On 08/11/11 10:33, David E DeMarle wrote:
> You should end up with one multiblock dataset on each processor, all
> of those should have eight children. On any given processor 7 of those
> children will be NULL and the remaining one will be unique to that
> processor. Use UPDATE_PIECE and possibly localprocessid to figure out
> which of the eight children the processor should fill in. The rest of
> the vtkCompositeDataPipeline that ParaView uses expects and knows how
> to handle that structure and filters downstream should have no problem
> handling it.
>
> And no these aren't stupid questions. They are described fairly well
> in the most recent kitware books and courses but otherwise the
> information is widely scattered around the paraview wiki, kitware
> source magazine and the mailing list archives.
>
> David E DeMarle
> Kitware, Inc.
> R&D Engineer
> 28 Corporate Drive
> Clifton Park, NY 12065-8662
> Phone: 518-371-3971 x109
>
>
>
> On Thu, Aug 11, 2011 at 11:11 AM, Tim Gallagher
> <tim.gallagher at gatech.edu>  wrote:
>> David,
>>
>> Thanks for your response. It's much clearer how it all works, but I'm still unsure how it fits together.
>>
>> I don't actually need to know the interprocess links -- I have a list of blocks to read and that list needs to be split over the processors. So each processor needs to identify itself and the total number of procs, but that's all. So I can definitely do that with the mpi4py, I was unaware that would work inside the filter and I didn't know the paraview.vtk.parallel existed.
>>
>> I'm not actually splitting the structured data; I'm splitting the vtkMultiBlockDataSet. So each processor is responsible for populating a portion of the dataset. For instance, in serial when the file (say, with 8 blocks) is read, we end up with one vtkMultiBlockDataset with 8 vtkStructuredData's inside it. If I have a parallel reader (with 8 processes), I have a hunch I'll end up with 8 vtkMultiBlockDataSet's with one vtkStructuredData under each. Is this correct? Will this cause problems for other filters downstream?

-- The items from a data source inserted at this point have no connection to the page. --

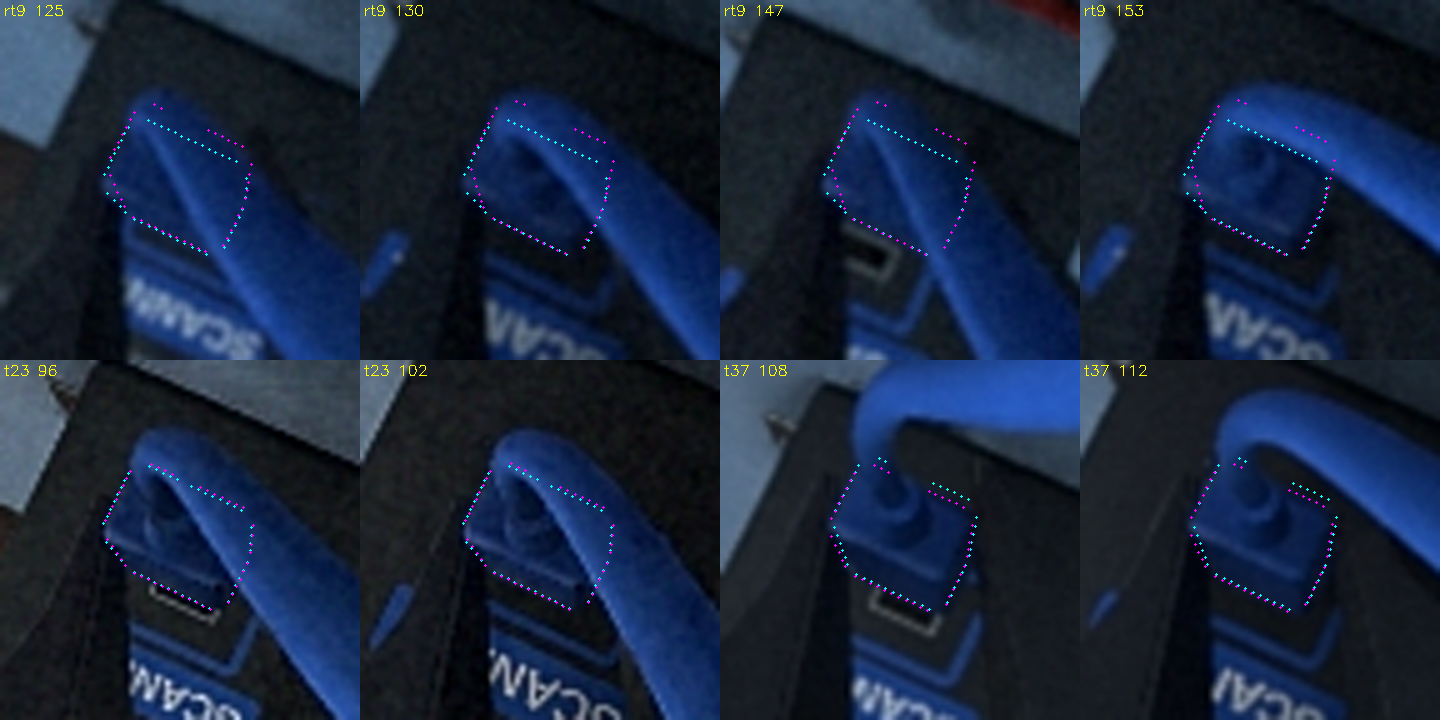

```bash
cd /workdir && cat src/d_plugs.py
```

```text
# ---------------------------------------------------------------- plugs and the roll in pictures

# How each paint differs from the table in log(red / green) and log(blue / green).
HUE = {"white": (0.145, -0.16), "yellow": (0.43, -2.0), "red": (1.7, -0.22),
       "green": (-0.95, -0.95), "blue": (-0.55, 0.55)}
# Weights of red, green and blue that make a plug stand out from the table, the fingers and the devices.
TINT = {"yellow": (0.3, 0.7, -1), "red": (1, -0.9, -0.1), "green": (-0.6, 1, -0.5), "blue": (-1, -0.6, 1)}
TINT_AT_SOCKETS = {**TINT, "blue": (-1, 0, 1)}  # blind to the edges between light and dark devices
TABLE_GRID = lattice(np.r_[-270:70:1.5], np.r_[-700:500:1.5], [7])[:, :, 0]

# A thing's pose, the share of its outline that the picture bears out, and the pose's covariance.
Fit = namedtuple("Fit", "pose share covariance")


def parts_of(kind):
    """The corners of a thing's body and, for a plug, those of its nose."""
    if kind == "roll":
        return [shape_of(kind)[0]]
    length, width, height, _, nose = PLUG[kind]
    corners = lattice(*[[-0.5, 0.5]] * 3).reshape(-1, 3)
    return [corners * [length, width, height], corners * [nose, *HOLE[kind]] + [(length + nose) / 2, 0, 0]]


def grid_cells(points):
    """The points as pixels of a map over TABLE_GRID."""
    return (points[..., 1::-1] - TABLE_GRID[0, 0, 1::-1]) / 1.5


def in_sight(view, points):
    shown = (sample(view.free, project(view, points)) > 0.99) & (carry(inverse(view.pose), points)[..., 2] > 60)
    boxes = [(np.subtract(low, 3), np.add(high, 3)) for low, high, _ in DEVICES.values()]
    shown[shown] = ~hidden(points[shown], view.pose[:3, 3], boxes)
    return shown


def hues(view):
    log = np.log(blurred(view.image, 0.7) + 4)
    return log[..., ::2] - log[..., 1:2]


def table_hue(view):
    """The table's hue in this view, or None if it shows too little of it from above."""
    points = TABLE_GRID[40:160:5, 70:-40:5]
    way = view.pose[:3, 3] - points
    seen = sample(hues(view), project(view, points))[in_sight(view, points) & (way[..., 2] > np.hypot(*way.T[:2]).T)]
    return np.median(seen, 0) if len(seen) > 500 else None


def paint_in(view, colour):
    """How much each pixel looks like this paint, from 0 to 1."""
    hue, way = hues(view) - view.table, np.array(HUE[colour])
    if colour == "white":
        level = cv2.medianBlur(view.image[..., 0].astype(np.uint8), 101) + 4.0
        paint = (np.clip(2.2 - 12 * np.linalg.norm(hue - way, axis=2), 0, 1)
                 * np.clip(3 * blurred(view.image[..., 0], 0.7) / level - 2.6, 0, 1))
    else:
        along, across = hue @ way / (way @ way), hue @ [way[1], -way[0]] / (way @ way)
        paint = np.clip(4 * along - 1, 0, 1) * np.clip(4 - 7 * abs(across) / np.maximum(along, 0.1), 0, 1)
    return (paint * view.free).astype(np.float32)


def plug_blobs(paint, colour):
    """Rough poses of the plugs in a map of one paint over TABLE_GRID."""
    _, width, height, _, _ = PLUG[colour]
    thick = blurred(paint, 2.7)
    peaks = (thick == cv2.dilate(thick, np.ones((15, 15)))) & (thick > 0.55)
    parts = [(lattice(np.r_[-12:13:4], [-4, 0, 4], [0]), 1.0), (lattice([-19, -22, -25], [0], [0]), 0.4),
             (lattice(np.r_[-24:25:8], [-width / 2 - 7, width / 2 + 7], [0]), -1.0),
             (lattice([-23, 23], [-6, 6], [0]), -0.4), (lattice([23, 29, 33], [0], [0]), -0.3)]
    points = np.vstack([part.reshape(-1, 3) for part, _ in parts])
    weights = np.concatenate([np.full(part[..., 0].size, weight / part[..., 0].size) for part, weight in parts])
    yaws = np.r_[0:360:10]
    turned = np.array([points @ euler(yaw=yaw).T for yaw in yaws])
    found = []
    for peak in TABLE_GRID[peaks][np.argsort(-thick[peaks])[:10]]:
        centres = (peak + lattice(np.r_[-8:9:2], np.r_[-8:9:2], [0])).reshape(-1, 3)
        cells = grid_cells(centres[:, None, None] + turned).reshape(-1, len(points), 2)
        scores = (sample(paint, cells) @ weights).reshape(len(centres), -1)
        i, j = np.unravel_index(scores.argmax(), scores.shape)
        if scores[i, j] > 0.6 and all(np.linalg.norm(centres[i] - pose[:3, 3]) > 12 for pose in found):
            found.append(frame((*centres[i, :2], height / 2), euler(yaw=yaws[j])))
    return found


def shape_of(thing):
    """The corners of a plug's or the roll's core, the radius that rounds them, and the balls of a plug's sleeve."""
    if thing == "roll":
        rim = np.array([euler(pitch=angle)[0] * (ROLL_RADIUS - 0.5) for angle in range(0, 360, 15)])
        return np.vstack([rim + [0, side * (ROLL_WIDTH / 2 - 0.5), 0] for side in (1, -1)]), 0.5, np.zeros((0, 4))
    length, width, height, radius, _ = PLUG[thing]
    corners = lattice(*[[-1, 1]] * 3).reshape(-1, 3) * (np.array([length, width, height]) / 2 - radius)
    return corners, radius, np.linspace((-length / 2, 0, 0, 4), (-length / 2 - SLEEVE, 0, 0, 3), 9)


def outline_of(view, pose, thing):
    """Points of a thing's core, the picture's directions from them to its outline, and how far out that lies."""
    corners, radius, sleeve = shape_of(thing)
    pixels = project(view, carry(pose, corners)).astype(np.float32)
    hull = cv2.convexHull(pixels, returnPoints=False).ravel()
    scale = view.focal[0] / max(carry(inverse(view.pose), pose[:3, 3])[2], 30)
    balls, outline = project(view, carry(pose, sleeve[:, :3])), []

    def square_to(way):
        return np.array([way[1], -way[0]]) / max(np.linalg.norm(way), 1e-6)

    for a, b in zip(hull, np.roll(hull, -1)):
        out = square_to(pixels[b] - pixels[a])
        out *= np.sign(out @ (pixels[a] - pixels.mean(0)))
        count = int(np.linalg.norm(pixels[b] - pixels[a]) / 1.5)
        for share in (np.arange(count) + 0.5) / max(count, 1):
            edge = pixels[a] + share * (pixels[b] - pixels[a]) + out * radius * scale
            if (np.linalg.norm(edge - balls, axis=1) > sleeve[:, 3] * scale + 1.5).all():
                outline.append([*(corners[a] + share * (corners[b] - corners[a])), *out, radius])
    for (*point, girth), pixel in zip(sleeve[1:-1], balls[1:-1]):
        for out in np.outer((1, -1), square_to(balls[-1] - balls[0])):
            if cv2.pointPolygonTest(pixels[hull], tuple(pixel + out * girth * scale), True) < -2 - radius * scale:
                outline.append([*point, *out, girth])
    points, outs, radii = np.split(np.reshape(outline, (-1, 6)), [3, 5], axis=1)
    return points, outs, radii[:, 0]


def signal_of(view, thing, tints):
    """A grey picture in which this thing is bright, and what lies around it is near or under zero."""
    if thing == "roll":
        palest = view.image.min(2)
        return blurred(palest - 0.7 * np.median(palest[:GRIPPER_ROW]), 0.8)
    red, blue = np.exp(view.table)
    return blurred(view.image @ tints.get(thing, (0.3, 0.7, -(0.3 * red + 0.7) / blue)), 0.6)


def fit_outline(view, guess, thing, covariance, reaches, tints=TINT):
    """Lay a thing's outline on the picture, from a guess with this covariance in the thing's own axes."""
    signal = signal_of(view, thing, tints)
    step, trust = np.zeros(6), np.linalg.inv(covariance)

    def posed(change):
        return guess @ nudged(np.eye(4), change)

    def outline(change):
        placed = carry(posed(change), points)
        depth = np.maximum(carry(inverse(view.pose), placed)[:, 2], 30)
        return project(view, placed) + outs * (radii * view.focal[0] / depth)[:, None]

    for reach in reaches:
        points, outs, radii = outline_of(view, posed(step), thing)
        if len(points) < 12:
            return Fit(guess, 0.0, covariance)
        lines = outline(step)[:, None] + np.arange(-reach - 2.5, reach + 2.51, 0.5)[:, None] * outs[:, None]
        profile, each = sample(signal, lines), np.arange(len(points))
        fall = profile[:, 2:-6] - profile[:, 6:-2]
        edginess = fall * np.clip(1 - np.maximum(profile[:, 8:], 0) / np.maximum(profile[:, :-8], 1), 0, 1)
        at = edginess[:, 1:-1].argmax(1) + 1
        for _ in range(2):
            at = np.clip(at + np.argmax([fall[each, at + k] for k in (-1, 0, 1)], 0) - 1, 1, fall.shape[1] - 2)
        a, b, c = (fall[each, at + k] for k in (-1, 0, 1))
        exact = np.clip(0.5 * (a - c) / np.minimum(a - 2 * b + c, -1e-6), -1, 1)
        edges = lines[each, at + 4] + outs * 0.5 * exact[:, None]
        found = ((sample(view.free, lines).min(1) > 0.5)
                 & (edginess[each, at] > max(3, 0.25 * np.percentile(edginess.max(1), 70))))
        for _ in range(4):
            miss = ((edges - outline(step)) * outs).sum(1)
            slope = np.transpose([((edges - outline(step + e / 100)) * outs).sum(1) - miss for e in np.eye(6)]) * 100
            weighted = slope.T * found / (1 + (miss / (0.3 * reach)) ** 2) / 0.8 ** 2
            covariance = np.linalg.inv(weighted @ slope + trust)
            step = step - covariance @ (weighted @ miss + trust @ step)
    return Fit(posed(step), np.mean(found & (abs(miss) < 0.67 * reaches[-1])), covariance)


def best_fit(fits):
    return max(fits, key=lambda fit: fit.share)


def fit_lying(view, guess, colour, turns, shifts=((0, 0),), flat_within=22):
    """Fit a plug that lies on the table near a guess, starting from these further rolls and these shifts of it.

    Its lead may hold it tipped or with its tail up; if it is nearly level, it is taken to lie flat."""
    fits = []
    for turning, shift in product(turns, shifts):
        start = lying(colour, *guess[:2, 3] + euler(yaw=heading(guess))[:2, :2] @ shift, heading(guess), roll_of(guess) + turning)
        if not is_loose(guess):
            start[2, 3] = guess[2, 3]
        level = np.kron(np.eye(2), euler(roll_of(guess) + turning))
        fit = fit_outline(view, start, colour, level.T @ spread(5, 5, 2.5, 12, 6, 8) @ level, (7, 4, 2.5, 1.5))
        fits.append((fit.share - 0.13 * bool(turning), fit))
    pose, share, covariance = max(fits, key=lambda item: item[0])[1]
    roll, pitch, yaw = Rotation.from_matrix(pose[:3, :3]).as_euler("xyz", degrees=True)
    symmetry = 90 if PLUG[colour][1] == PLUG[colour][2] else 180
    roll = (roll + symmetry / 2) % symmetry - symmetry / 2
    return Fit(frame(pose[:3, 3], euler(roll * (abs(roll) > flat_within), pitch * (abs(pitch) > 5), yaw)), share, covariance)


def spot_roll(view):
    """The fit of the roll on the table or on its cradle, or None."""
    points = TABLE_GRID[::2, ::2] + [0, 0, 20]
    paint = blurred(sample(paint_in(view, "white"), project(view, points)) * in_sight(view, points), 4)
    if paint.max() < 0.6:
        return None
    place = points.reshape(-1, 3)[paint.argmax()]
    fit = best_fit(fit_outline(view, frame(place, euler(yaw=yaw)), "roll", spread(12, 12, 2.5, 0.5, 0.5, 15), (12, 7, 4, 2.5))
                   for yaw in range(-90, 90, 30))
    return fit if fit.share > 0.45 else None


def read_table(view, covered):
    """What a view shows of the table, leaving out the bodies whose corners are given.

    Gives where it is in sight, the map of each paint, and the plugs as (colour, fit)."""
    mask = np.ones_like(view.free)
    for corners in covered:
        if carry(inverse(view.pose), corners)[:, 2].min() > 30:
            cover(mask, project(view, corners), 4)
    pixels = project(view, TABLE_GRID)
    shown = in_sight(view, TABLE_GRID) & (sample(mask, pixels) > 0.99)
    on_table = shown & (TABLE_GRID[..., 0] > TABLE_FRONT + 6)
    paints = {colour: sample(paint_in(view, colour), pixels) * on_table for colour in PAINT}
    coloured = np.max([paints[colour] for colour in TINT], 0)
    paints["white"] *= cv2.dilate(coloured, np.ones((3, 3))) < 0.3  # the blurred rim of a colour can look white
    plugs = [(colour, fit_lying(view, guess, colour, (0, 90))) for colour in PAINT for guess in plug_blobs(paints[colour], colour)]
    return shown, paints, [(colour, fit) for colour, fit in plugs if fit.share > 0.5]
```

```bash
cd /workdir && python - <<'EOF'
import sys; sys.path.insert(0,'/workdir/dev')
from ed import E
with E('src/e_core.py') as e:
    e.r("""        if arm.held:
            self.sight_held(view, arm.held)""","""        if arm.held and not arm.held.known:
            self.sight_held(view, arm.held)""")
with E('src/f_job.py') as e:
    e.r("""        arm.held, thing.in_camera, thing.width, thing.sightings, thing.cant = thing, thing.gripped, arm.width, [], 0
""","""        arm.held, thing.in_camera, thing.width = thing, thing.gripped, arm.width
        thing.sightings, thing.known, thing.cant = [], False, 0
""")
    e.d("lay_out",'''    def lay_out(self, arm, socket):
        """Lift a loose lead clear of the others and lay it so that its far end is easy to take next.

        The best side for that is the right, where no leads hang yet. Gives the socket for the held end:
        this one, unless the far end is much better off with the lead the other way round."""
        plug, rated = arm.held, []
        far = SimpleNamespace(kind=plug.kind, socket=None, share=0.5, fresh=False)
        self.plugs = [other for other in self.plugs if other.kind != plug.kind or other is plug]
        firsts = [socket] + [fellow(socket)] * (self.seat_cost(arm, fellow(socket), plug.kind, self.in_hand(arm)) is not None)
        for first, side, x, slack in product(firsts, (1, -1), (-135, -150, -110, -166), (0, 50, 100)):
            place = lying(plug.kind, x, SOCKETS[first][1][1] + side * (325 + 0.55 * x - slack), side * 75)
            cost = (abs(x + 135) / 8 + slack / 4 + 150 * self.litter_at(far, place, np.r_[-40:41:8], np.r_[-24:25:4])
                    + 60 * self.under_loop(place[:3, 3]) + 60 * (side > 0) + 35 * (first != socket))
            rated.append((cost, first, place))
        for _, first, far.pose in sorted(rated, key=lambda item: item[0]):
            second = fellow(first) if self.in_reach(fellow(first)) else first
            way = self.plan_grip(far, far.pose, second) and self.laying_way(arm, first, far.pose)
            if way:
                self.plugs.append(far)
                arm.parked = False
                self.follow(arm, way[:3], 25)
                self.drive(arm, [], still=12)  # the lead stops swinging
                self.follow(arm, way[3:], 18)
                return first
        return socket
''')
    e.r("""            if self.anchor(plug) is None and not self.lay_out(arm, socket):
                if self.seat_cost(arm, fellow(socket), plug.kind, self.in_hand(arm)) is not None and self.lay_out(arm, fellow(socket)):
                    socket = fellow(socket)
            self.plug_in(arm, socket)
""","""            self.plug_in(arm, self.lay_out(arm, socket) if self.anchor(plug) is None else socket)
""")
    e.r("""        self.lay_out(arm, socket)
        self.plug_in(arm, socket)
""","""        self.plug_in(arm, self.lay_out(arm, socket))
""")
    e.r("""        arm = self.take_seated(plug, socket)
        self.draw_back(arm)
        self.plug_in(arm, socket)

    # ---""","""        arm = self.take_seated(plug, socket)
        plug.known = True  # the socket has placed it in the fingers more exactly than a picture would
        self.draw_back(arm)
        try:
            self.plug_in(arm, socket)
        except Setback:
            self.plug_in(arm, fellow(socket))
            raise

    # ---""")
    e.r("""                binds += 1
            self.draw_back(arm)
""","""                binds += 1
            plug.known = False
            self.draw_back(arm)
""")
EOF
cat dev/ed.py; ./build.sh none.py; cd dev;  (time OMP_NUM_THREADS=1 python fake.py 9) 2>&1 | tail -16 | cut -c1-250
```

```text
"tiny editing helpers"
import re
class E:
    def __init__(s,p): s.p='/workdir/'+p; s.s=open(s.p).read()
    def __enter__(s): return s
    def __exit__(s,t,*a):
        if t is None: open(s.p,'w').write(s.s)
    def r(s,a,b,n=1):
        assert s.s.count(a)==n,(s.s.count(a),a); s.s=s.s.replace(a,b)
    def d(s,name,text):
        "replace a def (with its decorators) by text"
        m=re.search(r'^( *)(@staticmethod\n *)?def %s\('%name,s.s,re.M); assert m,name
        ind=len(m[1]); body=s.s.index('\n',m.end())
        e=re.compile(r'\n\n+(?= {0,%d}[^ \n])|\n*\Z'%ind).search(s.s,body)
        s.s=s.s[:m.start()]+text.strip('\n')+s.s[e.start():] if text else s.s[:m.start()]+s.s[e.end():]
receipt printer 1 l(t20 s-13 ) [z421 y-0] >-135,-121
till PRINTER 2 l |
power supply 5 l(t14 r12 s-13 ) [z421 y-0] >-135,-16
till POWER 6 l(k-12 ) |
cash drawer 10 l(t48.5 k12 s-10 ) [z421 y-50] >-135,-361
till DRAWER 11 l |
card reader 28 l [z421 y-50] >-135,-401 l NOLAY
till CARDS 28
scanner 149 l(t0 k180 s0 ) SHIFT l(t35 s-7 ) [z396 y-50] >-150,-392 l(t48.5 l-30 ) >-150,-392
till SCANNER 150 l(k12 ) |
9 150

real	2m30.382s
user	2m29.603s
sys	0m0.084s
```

If for fun, I wanted to merge it such that each processor still only retains it's block, but they share a common parent vtkMultiBlockDataset, is that possible?
>>
>> I appreciate your help with this. Maybe these are stupid questions answered somewhere else, but I can't seem to find them!
>>
>> Tim
>>
>>
>> ----- Original Message -----
>> From: "David E DeMarle"<dave.demarle at kitware.com>
>> To: gtg085x at mail.gatech.edu
>> Cc: "ParaView list"<paraview at paraview.org>
>> Sent: Thursday, August 11, 2011 9:54:24 AM
>> Subject: Re: [Paraview] Programmable filter in parallel
>>
>> ParaView tries to do no aggregation other than rendering onto the same
>> screen. Each processor is told what portion it is responsible for via
>> the UPDATE_EXTENT or UPDATE_PIECE/UPDATE_NUMBER_OF_PIECES keys and are
>> supposed to only produce what it is asked for. (See
>> http://paraview.org/Wiki/Writing_ParaView_Readers for more of the
>> story.)
>>
>> Filters that need cross communication to work properly (beyond what
>> they can get from ghost cells) do so by accessing the
>> vtkMultiProcessController that connects all of the nodes in the server
>> (or sometimes via MPI directly but that isn't recommended).
>>
>> Try the following for two means of getting a hold of the interprocess links.
>> import paraview.vtk.parallel
>> #print(dir(paraview.vtk.parallel))
>> #print(dir(paraview.vtk.parallel.vtkMultiProcessController))
>> controller = paraview.vtk.parallel.vtkMultiProcessController.GetGlobalController()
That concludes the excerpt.